NOT FOR PUBLICATION
UNITED STATES COURT OF APPEALS
FILED
FOR THE NINTH CIRCUIT
MAR 02 2017
MOLLY C. DWYER, CLERK
U.S. COURT OF APPEALS
BRANDY M. BELTZ, No. 14-35474
Plaintiff-Appellant, D.C. No. 3:13-cv-05080-RJB
v.
MEMORANDUM*
NANCY A. BERRYHILL, Acting
Commissioner Social Security,
Defendant-Appellee.
Appeal from the United States District Court
for the Western District of Washington
Robert J. Bryan, District Judge, Presiding
Submitted February 28, 2017**
Before: PREGERSON, LEAVY, and OWENS, Circuit Judges.

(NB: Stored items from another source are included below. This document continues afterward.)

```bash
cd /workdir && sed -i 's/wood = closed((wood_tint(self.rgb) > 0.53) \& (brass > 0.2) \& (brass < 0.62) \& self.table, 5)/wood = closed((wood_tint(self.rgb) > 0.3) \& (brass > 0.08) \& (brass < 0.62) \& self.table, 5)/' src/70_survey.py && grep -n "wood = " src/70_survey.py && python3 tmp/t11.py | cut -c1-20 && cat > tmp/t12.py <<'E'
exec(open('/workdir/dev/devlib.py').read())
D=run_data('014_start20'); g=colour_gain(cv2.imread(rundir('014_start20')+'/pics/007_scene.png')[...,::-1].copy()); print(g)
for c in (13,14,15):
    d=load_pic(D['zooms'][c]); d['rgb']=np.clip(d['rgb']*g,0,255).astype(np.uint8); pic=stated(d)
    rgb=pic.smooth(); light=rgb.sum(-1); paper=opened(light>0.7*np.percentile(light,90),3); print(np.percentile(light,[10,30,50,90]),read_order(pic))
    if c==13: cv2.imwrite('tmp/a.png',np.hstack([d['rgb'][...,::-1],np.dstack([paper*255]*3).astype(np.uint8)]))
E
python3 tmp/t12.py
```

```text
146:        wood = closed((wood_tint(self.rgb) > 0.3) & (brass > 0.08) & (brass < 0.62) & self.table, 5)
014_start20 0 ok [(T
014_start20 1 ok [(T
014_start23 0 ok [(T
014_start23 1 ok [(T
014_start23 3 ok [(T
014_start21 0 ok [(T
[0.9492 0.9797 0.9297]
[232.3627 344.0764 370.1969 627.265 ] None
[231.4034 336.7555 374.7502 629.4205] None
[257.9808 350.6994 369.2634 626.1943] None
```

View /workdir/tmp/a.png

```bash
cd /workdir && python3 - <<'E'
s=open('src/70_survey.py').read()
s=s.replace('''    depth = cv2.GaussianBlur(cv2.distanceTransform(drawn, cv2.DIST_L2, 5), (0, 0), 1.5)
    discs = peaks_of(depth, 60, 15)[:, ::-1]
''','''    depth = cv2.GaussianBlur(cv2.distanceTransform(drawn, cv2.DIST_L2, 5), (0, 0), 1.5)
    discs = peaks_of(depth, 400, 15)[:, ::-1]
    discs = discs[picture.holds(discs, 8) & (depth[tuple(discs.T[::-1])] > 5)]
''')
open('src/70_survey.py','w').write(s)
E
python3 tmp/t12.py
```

Brandy Beltz appeals the district court’s judgment affirming the
Commissioner of Social Security’s denial of Beltz’s application for supplemental
security income under Title XVI of the Social Security Act. We have jurisdiction
*
This disposition is not appropriate for publication and is not precedent
except as provided by Ninth Circuit Rule 36-3.
**
The panel unanimously concludes this case is suitable for decision
without oral argument. See Fed. R. App. P. 34(a)(2).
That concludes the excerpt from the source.